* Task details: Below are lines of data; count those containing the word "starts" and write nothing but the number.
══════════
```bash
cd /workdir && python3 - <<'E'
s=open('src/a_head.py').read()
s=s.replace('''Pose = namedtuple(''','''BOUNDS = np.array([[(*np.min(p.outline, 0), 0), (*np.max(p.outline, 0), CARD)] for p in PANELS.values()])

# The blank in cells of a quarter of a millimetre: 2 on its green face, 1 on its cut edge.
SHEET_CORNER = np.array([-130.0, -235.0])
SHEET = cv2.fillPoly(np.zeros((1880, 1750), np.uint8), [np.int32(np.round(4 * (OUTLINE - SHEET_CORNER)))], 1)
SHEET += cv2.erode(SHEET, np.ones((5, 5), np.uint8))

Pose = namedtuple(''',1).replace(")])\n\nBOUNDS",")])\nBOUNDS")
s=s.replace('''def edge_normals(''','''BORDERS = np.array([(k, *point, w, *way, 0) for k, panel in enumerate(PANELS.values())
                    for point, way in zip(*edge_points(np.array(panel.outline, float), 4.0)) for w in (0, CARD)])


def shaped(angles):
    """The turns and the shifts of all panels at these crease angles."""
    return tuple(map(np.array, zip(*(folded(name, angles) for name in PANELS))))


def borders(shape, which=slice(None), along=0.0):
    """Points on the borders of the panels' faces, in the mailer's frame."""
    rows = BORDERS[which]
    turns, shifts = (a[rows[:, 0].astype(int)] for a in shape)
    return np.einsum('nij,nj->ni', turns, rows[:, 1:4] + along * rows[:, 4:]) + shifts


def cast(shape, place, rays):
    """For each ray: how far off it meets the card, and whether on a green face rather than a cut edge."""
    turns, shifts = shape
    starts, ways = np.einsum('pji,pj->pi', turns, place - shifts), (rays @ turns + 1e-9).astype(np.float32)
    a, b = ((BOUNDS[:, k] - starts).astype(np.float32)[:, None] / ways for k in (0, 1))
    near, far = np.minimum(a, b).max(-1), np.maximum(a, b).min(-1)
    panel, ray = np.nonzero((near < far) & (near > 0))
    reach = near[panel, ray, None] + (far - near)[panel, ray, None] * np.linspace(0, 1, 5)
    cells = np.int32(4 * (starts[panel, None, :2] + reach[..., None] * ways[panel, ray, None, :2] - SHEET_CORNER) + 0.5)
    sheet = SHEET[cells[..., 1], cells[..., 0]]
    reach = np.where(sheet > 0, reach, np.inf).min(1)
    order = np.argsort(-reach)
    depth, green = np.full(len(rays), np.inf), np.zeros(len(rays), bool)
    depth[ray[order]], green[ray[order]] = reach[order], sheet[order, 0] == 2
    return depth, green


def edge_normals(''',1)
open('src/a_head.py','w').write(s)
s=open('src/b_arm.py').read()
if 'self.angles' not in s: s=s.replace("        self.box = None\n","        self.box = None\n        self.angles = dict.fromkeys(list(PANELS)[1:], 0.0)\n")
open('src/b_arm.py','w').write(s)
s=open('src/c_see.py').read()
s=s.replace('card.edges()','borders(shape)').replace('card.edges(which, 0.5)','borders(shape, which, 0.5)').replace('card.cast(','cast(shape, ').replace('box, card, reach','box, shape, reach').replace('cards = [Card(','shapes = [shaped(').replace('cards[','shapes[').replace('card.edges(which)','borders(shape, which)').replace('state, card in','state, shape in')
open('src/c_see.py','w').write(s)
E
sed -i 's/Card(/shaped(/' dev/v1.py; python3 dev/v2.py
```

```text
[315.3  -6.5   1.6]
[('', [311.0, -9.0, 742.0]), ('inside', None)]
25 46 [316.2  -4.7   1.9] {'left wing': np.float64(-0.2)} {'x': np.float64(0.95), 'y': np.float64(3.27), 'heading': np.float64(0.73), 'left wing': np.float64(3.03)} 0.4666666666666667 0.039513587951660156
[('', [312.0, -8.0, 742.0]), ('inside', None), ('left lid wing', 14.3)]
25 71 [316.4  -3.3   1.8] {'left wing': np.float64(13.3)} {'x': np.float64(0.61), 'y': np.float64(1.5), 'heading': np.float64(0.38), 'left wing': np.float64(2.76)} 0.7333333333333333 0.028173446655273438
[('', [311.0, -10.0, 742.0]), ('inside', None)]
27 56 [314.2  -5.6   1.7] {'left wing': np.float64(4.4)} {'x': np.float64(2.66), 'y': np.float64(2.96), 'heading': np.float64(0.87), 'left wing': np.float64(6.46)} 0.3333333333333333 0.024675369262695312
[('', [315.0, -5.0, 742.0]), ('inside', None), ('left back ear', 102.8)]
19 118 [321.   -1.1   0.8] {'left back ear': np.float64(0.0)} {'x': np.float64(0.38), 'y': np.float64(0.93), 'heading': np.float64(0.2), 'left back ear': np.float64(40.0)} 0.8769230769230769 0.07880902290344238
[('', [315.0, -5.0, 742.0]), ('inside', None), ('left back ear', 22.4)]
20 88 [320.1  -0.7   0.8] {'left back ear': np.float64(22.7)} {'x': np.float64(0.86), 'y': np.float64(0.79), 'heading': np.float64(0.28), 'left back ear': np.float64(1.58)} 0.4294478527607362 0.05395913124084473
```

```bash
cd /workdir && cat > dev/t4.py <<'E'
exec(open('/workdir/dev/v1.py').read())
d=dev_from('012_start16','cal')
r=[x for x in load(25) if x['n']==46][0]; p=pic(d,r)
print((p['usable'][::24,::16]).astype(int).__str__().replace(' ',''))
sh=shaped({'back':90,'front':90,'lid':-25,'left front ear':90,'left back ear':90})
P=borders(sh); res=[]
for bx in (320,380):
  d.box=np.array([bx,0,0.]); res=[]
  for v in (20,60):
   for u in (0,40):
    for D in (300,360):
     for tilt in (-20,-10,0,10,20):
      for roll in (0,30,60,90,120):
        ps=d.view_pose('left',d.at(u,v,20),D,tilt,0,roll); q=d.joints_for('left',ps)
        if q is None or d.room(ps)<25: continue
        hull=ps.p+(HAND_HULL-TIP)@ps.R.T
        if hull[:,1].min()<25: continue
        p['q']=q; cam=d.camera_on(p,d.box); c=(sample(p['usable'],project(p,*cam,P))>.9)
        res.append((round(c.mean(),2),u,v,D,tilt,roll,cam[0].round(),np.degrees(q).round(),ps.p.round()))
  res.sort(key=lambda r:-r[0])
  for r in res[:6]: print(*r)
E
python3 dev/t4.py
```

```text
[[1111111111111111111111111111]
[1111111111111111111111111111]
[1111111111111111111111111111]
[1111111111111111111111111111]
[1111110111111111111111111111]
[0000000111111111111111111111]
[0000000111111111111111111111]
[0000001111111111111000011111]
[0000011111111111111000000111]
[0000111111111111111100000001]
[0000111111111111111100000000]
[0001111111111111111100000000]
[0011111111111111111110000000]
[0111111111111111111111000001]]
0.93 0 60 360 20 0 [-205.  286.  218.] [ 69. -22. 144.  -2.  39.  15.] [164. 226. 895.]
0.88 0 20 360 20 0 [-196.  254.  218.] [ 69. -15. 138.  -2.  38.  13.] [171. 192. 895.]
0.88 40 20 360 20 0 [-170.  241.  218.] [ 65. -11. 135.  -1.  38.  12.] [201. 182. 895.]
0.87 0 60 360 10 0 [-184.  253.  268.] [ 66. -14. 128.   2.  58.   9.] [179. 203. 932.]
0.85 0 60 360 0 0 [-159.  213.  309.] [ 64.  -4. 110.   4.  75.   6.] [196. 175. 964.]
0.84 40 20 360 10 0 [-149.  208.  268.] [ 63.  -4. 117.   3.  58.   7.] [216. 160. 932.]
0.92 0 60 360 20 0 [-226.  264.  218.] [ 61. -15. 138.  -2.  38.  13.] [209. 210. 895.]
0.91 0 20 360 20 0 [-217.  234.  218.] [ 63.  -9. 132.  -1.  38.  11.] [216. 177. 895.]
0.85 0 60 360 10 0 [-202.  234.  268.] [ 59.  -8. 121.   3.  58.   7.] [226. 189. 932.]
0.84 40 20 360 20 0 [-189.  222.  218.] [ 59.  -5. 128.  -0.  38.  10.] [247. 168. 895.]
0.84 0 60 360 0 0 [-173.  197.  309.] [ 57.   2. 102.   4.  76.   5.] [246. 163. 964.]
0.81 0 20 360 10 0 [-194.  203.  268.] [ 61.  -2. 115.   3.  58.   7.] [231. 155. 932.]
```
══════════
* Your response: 3